Ernesto Kenji Igarashi mostra que a explosão na oferta de cursos de formação em segurança transformou o que deveria ser uma decisão estratégica em um verdadeiro labirinto para quem deseja ingressar ou crescer no setor.
Entre academias improvisadas, certificações de validade duvidosa e promessas de formação relâmpago, o profissional iniciante corre o risco concreto de investir recursos significativos em uma capacitação que não abre portas, não qualifica de verdade e, em alguns casos, sequer possui reconhecimento legal.
Escolher onde se formar deixou de ser uma questão de preferência para se tornar um divisor de águas na trajetória de carreira, e o cenário de 2026 intensifica esse desafio. Siga a leitura e veja que a profissionalização do setor avança em ritmo acelerado, o mercado se torna mais exigente e os contratantes, sejam órgãos públicos ou empresas privadas de grande porte, passaram a filtrar candidatos pela qualidade comprovada de sua formação profissional.
O reconhecimento legal é o primeiro filtro, não um detalhe
Ernesto Kenji Igarashi destaca que, antes de qualquer análise sobre conteúdo ou metodologia, há uma verificação inegociável: a validade legal da formação. No Brasil, atividades de segurança privada são reguladas por normas específicas e fiscalizadas por órgãos competentes, o que significa que nem todo curso atraente no marketing possui respaldo oficial.
Um erro recorrente entre iniciantes é deslumbrar-se com estrutura física, equipamentos modernos ou discurso motivacional, ignorando a pergunta mais básica: esta instituição está devidamente credenciada para emitir uma certificação reconhecida? Sem esse fundamento, todo o investimento se torna inútil no momento decisivo da contratação. À vista disso, a checagem documental e regulatória precede qualquer outro critério de escolha.
A diferença entre treinar e apenas assistir
Uma vez assegurada a legalidade, o passo seguinte é dissecar o que efetivamente será ensinado. Muitos cursos preenchem a carga horária com teoria genérica e pouca prática supervisionada, formando profissionais que conhecem conceitos, mas travam diante de situações reais.
Uma capacitação consistente equilibra fundamentos de gestão de riscos, protocolos de proteção patrimonial, técnicas operacionais, legislação aplicada e, sobretudo, simulações práticas que reproduzam a pressão do ambiente real.

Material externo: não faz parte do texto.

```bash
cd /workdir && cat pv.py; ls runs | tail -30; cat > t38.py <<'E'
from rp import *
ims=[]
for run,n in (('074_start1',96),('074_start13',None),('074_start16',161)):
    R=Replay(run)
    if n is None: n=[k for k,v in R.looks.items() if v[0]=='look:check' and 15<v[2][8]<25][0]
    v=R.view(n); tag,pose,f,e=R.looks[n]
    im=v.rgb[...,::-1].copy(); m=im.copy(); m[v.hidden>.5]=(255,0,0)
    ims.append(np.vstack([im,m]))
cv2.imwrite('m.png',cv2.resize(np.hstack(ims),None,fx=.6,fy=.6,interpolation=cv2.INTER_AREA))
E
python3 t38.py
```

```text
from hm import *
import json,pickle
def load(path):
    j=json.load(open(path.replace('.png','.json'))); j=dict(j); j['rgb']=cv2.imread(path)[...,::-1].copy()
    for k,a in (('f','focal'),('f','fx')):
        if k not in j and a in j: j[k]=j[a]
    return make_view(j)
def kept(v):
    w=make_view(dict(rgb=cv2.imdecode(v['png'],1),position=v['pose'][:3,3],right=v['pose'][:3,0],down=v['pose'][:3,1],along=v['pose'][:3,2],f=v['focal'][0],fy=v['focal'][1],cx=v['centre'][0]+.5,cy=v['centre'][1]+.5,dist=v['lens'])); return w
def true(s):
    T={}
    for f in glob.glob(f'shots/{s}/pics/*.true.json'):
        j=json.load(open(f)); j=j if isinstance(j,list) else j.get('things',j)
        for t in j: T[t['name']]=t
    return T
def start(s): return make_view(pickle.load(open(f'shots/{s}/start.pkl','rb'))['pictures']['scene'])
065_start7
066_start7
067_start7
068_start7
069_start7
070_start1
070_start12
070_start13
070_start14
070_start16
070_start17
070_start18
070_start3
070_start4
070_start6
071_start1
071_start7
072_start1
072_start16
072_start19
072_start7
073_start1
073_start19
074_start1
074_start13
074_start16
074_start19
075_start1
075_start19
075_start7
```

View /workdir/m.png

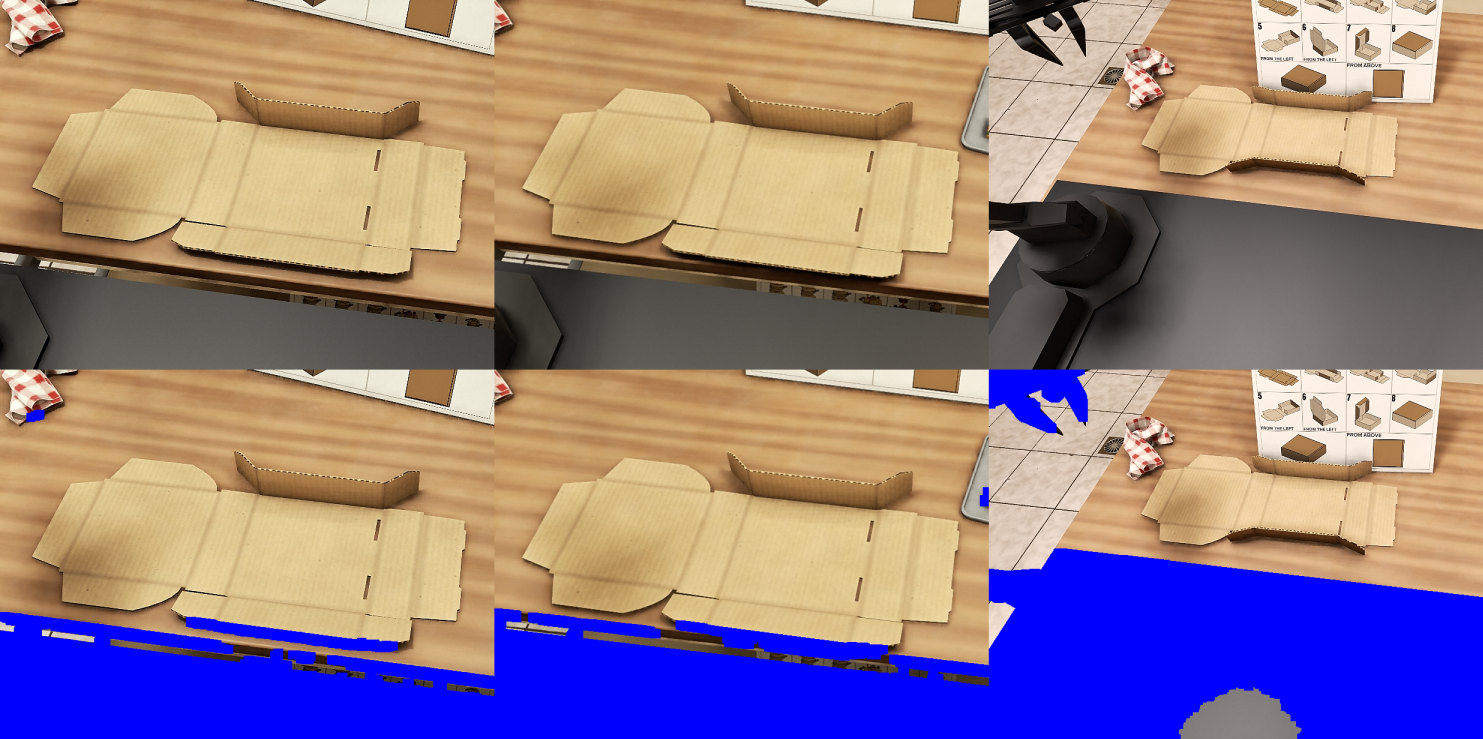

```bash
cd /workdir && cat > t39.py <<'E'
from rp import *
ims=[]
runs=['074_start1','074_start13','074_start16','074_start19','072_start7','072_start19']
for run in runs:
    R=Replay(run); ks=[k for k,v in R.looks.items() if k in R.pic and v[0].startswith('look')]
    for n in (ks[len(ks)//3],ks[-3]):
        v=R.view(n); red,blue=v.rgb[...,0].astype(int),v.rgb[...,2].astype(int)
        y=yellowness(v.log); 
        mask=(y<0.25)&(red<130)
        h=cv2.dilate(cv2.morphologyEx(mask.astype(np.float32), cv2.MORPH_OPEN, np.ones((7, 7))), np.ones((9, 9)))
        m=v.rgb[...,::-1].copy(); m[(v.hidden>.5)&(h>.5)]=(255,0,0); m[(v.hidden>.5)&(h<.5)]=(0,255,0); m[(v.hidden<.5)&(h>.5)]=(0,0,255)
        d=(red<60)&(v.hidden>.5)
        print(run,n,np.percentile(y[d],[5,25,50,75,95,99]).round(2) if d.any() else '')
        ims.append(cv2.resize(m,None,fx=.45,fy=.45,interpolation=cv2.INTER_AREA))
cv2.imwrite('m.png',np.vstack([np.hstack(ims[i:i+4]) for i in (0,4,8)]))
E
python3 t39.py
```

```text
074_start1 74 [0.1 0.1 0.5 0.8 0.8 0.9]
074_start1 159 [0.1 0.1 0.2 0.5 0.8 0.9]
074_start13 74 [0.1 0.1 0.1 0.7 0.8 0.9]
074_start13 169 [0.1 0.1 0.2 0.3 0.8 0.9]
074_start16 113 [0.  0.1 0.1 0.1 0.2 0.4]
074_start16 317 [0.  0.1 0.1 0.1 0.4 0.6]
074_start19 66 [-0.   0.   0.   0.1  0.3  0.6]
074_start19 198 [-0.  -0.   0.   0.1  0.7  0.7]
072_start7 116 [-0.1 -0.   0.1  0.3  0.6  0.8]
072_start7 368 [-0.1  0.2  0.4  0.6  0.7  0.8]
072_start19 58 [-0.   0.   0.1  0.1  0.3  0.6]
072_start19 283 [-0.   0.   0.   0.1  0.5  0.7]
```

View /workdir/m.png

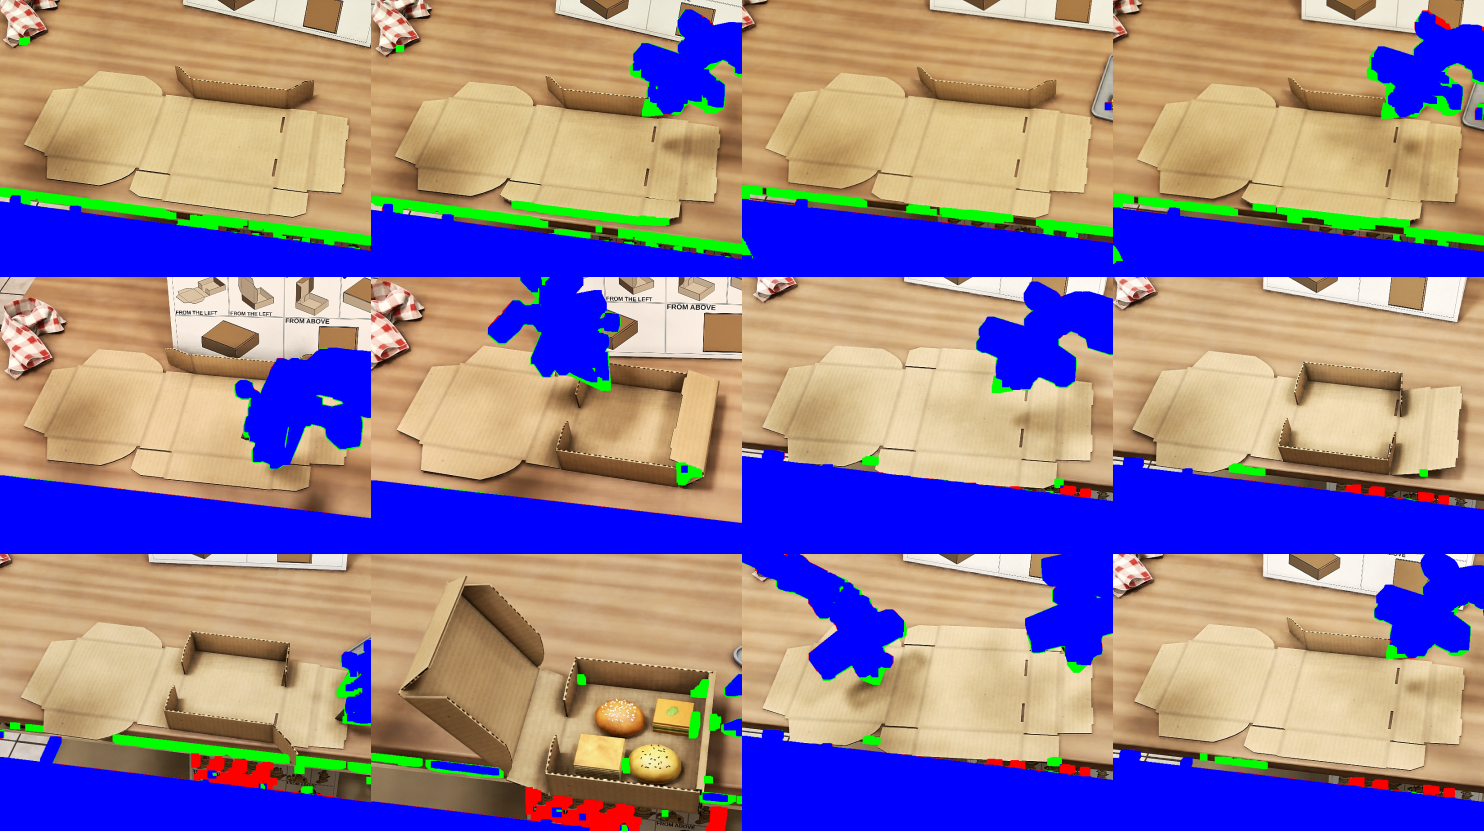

Ernesto Kenji Igarashi revela que a qualidade de uma formação se revela menos na quantidade de horas e mais na profundidade com que cada competência é desenvolvida e testada. O candidato atento deve solicitar a grade detalhada e desconfiar de programas que evitam mostrar exatamente o que será trabalhado.
Quem ensina importa tanto quanto o que é ensinado
Há um critério frequentemente subestimado por quem escolhe um curso de segurança, a trajetória real de quem ministra as aulas. Instrutores com vivência operacional consolidada transmitem não apenas técnicas, mas o discernimento construído em anos de prática, aquele conhecimento tácito que nenhum manual contempla.
Por outro lado, corpos docentes formados apenas por teóricos, sem experiência de campo, tendem a reproduzir conteúdo descolado da realidade. Ernesto Kenji Igarashi destaca que investigar a biografia profissional dos instrutores é um passo essencial e revelador. Uma instituição séria tem orgulho de apresentar seus formadores, enquanto aquelas que escondem ou maquiam essas informações costumam ter algo a ocultar.
O profissional do futuro começa pela escolha que faz hoje
À medida que o setor de segurança se profissionaliza e se torna mais técnico, a exigência sobre a qualidade da formação só tende a crescer, tornando ainda mais decisiva a escolha feita no início da jornada. Os próximos anos pertencerão aos profissionais que tratarem sua capacitação como um projeto de longo prazo, alicerçado em instituições sérias, conteúdo robusto e atualização constante diante de um mercado em transformação.
Ernesto Kenji Igarashi conclui que a formação profissional é a fundação sobre a qual toda uma carreira se ergue, e escolher com critério é o primeiro ato de responsabilidade de quem pretende proteger pessoas, patrimônios e instituições. A pergunta que cada candidato precisa responder com honestidade é se está disposto a investir o tempo e o discernimento necessários para construir uma base que sustentará décadas de atuação qualificada.